Dominion explores the failures of both of these projects, using each as a lens on the other. Aerial, satellite and ground-level Google Earth imagery of Western Canada's prairies has been harvested, edited and superimposed in flows of image that intend to raise a question. It has been centuries, now, that we have been promised a perfectly transparent map of the Earth; but why do projects that try to achieve this, inevitably seem to fail?
Funding and support
The creation of Dominion was supported by the following organisations:
- Canada Council for the Arts - Research and Creation Grant to Film and Video Artists (2017)
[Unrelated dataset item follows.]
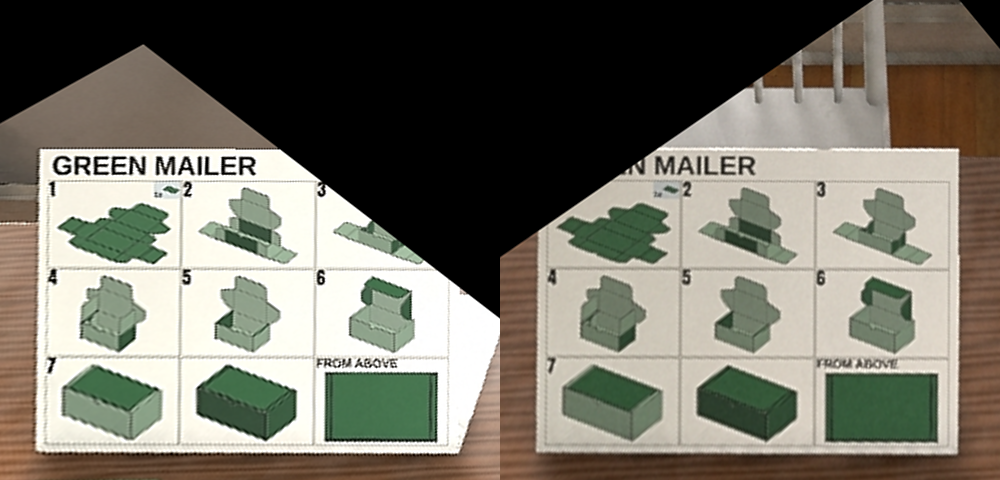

- Winnipeg Arts Council - Individual Artist Grant (2016).
Exhibitions
Dominion has been installed at the Winnipeg Design Festival, (Sept 2018); the University of Manitoba Atmosphere Symposium (Jan 2017), and Culture Days/Nuit Blanche (Sept 2017), all in Winnipeg, Manitoba, not far from the origin of the DLS.
About the artist
Lawrence Bird practices in architecture, urban design, and the visual arts. A fascination with images of cities and geography, and relationships between image and material, informs his art practise.
His work has been installed in Winnipeg, Halifax, Toronto, Montréal, London (UK), and Brussels, with funding from Manitoba Arts Council, the Winnipeg Arts Council, and the Canada Council for the Arts. Lawrence has studied and practised in the USA, Canada, the UK, and Japan.
He has taught at McGill University, University of Manitoba, Kanazawa International Design Institute (Japan), and Harvard Kennedy School of Government.
His writing has appeared in Chora, Leonardo, Critical Planning, and Canadian Architect, and has contributed interviews on media, art and politics to furtherfield.org, among other venues. In design practise he works for pico ARCHITECTURE inc., a small Canadian firm dedicated to ethical and sustainable practise.